Professor Kit Parker and Dean Youngme Moon Engage NYC Alumni on Innovation
In New York City last week to celebrate Harvard's 375th year and reconnect with alumni was Drew Gilpin Faust, Harvard’s 28th President and its first woman president. Alumni were invited to the Allen Room at Jazz at Lincoln Center, on the 5th and 6th floors of the Time-Warner building at Columbus Circle. The huge room is surreal, with the backdrop of New York City arrayed through two full floors of walls of glass squares, an exterior wall that is flat and an interior one that is curved.  As the evening rolled on like a play in a Greek amphitheater, the lighting darkened and added to the entertainment value of the event.

Walter Isaacson was President Faust’s interviewer and served up a few appropriate puffball questions before fielding sharper questions from the alumni. Each seat included a 4x6 piece of paper and a little stubby pencil. Alumni wrote down a question and then handed the paper to one of a flock of serious people patrolling the stepped aisles of the room, who carried the papers to Mr. Isaacson. The same people later carried radio microphones up and down the steps for the second part of the program, on innovation. But I am getting ahead of my story.

President Faust announced an "80 percent yield" for the entering freshman class of the fall of 2012. This is Admissions lingo for the number of applicants who accepted a place at Harvard College after having been informed of being admitted, divided by the number of people who were offered a place. This 80 percent figure, reported President Faust, is the highest Harvard figure since 1971. My recollection is that Harvard has in the past reported that its yield is the highest of any university. So 80 percent must be some kind of candidate for the Guinness Book of Records. Huzzah! By way of explaining Harvard's high yield rate, President Faust gave examples of the current emphasis on teaching at Harvard. The University is attempting to reward good teachers with the same kinds of recognition that accompany significant research.  Good idea!
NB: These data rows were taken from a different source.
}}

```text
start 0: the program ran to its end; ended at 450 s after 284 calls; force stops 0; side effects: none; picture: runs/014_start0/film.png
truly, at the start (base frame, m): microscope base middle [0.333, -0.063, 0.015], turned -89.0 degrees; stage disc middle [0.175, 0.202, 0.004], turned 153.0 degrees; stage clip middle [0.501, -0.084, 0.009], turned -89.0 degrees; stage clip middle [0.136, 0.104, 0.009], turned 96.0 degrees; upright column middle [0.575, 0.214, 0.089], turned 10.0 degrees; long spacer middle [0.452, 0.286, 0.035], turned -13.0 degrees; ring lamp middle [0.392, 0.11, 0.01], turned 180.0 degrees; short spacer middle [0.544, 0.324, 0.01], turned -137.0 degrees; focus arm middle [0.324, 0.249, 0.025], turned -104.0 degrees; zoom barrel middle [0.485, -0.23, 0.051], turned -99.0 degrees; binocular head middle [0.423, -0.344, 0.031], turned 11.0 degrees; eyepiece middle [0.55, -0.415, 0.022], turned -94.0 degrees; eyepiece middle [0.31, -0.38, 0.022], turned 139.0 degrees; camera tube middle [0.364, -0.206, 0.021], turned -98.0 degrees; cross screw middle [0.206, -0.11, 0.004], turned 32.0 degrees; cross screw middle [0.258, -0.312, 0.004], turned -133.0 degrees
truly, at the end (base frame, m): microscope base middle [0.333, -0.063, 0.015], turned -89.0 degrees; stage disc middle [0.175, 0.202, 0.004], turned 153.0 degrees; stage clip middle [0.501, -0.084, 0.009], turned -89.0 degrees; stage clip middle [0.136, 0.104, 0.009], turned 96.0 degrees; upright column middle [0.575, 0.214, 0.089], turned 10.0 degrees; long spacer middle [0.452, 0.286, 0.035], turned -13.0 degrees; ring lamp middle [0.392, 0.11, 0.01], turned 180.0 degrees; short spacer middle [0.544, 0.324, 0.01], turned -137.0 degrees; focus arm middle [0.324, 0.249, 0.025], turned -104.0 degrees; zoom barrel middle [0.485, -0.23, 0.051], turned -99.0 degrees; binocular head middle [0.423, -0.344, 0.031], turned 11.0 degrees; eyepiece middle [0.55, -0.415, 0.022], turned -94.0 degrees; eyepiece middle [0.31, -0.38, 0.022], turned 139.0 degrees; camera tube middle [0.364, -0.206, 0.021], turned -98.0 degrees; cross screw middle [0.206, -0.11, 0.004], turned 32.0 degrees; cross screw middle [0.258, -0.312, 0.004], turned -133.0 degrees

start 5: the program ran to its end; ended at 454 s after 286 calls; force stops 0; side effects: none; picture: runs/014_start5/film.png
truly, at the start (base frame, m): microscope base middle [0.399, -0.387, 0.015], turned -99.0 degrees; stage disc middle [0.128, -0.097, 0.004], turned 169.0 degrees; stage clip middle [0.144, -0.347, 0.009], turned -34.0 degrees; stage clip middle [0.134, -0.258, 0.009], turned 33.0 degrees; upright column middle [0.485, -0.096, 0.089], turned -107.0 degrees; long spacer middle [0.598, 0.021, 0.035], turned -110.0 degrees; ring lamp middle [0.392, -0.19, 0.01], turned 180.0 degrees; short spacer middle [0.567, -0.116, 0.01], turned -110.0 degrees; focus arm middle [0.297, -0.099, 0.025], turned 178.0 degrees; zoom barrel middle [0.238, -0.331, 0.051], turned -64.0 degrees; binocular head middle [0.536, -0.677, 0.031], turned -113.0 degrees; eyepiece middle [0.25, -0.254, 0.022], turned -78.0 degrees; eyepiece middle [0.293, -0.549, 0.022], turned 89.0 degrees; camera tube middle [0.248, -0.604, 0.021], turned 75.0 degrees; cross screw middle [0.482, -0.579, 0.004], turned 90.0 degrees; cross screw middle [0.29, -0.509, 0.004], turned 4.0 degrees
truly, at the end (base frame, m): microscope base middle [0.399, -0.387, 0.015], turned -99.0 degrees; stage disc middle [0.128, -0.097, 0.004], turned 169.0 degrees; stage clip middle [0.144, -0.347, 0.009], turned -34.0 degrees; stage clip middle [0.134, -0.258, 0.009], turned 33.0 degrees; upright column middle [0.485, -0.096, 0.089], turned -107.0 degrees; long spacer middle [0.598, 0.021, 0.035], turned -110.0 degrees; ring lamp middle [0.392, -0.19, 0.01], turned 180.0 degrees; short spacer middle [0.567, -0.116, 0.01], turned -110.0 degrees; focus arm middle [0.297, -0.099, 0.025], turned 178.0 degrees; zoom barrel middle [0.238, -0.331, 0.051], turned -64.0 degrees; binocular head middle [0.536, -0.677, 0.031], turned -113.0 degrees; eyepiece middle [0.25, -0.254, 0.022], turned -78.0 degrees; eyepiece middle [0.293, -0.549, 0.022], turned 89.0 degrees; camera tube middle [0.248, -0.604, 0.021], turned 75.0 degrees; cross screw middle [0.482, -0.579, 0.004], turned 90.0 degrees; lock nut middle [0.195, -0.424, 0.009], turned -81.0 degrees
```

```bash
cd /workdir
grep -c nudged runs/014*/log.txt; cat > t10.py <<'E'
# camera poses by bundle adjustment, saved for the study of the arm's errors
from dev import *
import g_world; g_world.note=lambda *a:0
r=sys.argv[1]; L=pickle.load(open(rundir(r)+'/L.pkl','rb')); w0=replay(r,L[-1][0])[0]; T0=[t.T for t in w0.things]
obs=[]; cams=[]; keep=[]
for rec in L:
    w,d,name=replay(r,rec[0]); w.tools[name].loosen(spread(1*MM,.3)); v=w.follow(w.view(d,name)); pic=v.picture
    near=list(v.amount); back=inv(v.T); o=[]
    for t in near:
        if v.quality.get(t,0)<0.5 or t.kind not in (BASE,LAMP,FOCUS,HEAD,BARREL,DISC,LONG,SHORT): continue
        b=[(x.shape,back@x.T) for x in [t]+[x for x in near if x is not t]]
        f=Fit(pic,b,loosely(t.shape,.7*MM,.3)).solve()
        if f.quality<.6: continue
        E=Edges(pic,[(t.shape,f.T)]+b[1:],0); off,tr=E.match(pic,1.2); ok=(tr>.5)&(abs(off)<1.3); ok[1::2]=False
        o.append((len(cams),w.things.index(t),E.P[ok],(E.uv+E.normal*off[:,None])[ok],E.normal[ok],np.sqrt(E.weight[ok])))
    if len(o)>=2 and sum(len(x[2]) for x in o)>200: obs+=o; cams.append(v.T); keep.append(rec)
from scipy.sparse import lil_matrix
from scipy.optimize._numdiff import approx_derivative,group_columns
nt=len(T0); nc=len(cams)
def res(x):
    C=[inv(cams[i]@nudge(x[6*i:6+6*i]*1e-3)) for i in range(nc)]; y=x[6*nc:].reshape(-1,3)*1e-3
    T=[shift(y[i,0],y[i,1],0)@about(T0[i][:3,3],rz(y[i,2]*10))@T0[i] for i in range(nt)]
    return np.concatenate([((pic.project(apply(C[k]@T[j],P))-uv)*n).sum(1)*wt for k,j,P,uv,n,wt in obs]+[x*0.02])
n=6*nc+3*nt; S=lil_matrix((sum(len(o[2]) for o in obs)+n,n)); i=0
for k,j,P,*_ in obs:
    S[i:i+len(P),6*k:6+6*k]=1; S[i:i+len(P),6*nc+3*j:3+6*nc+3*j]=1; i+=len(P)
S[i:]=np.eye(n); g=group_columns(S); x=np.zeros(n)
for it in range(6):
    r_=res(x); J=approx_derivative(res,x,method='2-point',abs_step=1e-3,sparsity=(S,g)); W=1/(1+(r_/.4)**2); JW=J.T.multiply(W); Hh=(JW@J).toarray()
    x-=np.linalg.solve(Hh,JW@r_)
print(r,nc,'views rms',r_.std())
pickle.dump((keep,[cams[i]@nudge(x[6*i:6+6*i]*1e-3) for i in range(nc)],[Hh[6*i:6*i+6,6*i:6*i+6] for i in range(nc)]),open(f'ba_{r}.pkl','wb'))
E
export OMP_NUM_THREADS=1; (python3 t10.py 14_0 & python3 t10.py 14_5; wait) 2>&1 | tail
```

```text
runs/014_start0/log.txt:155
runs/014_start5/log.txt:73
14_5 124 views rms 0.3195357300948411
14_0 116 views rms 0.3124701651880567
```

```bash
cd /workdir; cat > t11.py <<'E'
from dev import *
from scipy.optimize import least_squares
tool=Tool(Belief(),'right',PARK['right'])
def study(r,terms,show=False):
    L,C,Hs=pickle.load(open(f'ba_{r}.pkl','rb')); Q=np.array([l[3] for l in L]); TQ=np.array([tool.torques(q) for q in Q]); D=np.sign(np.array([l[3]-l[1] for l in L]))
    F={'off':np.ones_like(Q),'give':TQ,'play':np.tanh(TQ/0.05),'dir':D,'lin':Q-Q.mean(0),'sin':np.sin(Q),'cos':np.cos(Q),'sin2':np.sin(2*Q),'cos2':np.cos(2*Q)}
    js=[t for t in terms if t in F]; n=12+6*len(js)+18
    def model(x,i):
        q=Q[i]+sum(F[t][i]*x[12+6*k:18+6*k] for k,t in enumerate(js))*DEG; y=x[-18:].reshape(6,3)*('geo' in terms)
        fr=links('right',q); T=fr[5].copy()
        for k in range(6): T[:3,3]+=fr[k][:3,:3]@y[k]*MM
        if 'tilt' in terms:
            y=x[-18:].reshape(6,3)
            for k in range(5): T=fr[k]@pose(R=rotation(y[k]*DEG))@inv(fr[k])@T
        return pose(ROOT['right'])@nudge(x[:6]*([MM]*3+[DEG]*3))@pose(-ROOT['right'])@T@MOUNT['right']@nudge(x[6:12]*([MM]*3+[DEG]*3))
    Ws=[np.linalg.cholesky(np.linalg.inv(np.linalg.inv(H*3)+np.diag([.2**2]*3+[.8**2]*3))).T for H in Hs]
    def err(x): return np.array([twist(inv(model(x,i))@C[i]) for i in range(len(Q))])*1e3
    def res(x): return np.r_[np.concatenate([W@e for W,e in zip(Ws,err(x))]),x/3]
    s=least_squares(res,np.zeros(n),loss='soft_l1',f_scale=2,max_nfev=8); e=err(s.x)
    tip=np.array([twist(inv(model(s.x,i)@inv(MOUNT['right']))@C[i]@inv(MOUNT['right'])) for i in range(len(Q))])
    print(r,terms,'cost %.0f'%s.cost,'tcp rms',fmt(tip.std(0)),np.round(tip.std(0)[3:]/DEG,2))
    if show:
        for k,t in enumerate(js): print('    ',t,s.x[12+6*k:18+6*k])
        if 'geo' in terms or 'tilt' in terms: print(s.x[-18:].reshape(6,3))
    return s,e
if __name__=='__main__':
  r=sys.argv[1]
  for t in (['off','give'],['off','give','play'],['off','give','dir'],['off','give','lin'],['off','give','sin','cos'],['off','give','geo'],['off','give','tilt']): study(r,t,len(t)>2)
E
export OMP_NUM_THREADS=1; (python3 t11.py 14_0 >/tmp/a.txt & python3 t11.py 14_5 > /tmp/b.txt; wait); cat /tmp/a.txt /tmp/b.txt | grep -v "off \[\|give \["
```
Isaacson then read out the first alumni question, a brief one on the status of the Science Center at Allston, and the cognoscenti leaned forward to hear her response. President Faust gave a long answer, referring as a point of departure to the impact of the global financial meltdown on the size of the University's endowment.
My Comment: To be specific, the Endowment fell by 30 percent or $11 billion in fiscal 2009, as predicted in Vanity Fair before the numbers were available. In the previous 18 years, the Endowment had grown more than sevenfold. This success was associated with Jack Meyer, former First Deputy Comptroller and investment manager for the New York City Comptroller, who quintupled the Endowment during his tenure. Meyer was reportedly criticized in 2004 for paying himself and key staff eight-figure salaries for their good performance. President Larry Summers, with support from Robert Rubin on the Harvard Corporation, allegedly argued that Meyer was unnecessarily aggressive. Meyer quit in early 2005 and many of his top staff followed him out. Meyer’s private hedge fund did extremely well during the next five years, outperforming its benchmarks by 8 percentage points per year. President Summers resigned in mid-2006 following a well-publicized dispute with women faculty. To maintain its budget in the face of the 30 percent decline in the Endowment in 2009, the University took on $6 billion of debt, with a reported annual service cost of more than $500 million. Some ambitious plans, notably for the Allston Science Center, were shelved.  The endowment recovered 21.2 percent of its value in the last two years. It is still $5 billion below where it was in 2008. The University is breathing more easily, but may still feel cornered by fiscal issues.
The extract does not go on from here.